Tyman Plc (LON: TYMN) have released their trading update for investors and shareholders, with reported improving performance in financial 2019 despite tough market conditions, alluding to Brexit complications.
The tough market conditions have seen the UK manufacturing sector shrink, looking its weakest since 2009 which Tyman referenced for the slips earlier in the year.
The engineered components supplier said revenue and adjusted operating profit for the full year are expected to be ahead of 2018 and in line with current market expectations, which will suffice shareholders.
The improved performance was helped by contributions from last year’s acquisitions and the strength of the dollar against sterling.
Tyman highlighted that the growth was achieved despite its markets remaining “challenging”, with European and UK markets having weakened further since the end of July.

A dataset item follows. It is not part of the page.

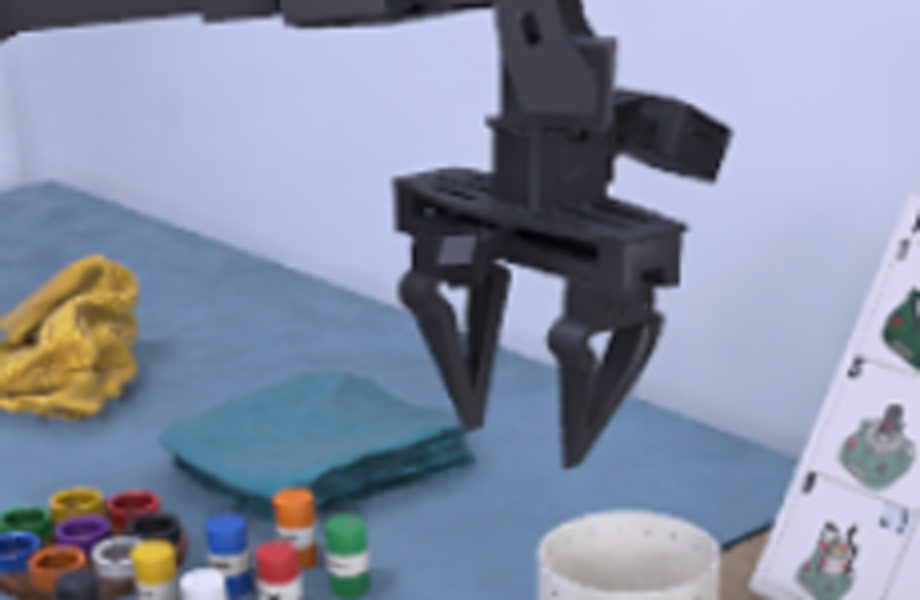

Tyman also reported about North American operations, which remained broadly flat with no clear indication as to when markets would return to higher activity.
“Whilst our main markets remain challenging, we are pleased with the progress being made in our operational performance in North America, with both customer service levels and productivity showing an improving trend,” said Chief Executive Jo Hallas.
The FTSE All Share (INDEXFTSE: ASX) listed company said that European and UK markets had weakened its performance since half year results were published.
Tyman is one of many British firms that have alluded to tough market conditions being a dampener on business.
The British industry has seen many firms struggle such as Dunelm (LON: DNLM), and Links of London.
Whilst firms such as Tyman fight to stay afloat in these testing waters, some firms have sunk following crisis’ business performance.
Giants such as Thomas Cook (LON:TCG) and more recently Mothercare (LON: MTC) have joined a long list of British firm departures from the high street.
Shares of Tyman have jumped 8.96% since the announcement, and shares are currently trading at 225p per share. 6/11/19 13:39BST.